= James Bernard Fay =

Canadian politician

James Bernard Fay (born September 23, 1947) was a farmer and political figure on Prince Edward Island. He represented 1st Kings in the Legislative Assembly of Prince Edward Island from 1976 to 1979 as a Liberal.

He was born in Charlottetown, the son of John Brady Fay and Margaret Theresa Ellsworth. Fay worked as a federal potato inspector for Kings County. He was first elected to the legislative assembly in a 1976 by-election held after Melvin J. McQuaid was named a judge.

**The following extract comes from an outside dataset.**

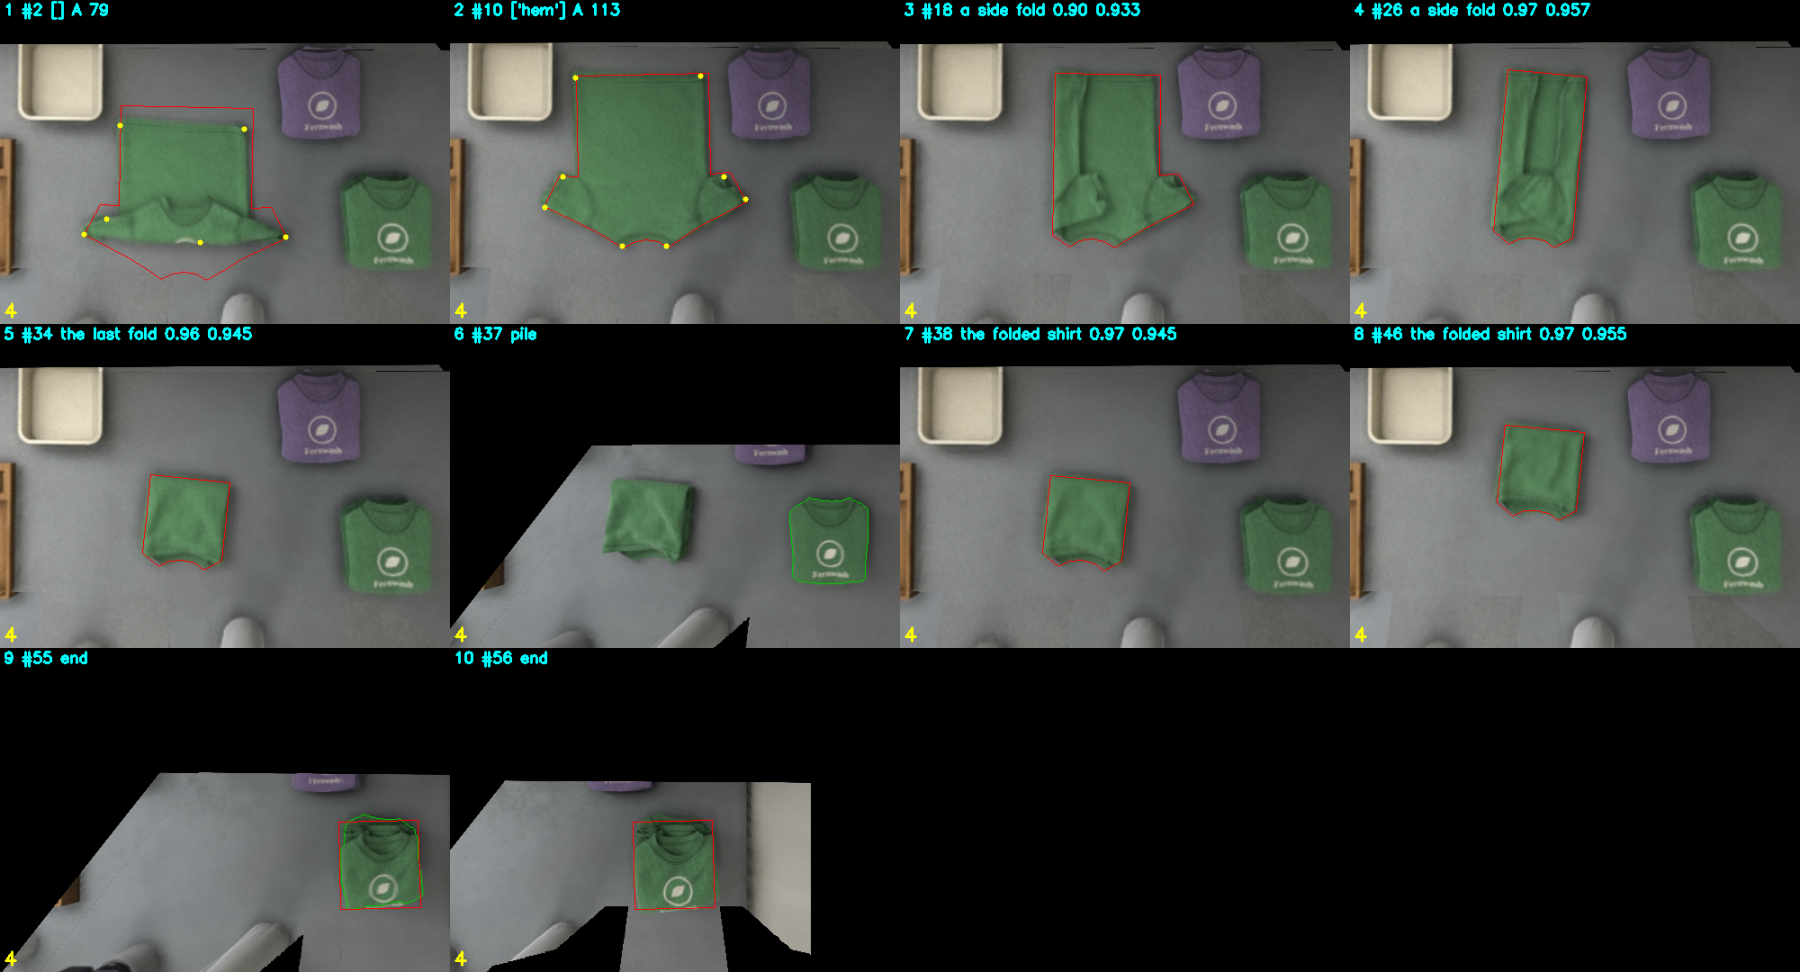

Fay was reelected in the 1978 general election but defeated in 1979. He served in the provincial cabinet as minister without portfolio and as Minister of Justice. After he retired from politics, he was a political advisor for Eugene Whelan. During his time in Ottawa, from 1979-1984 Fay became a voice to Eugene Whelan who was Minister of Agriculture Canada and to Jean Chrétien who was Minister of Justice and Attorney General Canada. Helping them create the Canadian Charter of Rights and Freedoms, ending the Cold War, playing a role in fall of the Iron Curtain, and allowing inter-provincial movement of feed.1 Fay later moved to Fort McMurray, Alberta, where he worked for an oil company and then owned a taxi company.